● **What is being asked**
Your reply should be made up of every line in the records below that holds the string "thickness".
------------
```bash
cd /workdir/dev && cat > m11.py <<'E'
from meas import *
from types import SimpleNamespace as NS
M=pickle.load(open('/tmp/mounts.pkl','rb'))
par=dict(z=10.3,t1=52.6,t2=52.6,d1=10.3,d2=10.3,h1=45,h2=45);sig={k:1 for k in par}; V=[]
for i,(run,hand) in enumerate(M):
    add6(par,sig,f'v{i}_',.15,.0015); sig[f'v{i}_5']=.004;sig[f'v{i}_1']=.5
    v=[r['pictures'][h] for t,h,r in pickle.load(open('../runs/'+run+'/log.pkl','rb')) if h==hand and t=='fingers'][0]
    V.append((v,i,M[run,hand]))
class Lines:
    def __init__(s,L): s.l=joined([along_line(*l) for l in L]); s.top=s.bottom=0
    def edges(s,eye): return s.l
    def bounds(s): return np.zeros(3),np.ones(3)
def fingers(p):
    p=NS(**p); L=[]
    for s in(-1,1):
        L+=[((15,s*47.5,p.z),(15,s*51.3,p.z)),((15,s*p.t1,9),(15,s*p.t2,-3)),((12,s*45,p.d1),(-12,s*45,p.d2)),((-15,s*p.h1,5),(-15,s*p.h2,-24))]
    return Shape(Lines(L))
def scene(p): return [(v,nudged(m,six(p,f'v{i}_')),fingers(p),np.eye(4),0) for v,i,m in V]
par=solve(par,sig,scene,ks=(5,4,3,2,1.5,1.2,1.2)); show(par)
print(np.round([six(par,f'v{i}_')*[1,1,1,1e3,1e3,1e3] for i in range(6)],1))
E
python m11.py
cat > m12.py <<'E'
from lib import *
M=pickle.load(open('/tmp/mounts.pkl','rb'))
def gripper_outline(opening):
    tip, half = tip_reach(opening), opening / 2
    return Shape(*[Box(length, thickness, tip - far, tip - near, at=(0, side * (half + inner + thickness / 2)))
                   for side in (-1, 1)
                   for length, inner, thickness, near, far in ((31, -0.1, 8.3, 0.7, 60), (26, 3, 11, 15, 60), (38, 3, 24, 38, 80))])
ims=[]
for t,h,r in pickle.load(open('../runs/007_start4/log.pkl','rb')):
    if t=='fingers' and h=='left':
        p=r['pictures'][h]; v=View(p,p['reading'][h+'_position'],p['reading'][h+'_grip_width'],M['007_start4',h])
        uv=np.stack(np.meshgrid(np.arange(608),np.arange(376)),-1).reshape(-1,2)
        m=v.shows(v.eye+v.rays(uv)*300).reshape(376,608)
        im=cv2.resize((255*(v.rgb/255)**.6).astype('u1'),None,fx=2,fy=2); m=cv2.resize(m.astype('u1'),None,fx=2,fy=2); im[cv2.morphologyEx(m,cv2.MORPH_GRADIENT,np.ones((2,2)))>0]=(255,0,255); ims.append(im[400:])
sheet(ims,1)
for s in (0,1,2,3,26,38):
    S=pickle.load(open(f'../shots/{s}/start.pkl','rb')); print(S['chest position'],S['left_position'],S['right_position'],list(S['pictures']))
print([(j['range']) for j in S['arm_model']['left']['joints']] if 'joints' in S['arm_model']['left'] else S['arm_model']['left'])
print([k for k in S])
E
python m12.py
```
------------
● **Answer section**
    return Shape(*[Box(length, thickness, tip - far, tip - near, at=(0, side * (half + inner + thickness / 2)))
                   for length, inner, thickness, near, far in ((31, -0.1, 8.3, 0.7, 60), (26, 3, 11, 15, 60), (38, 3, 24, 38, 80))])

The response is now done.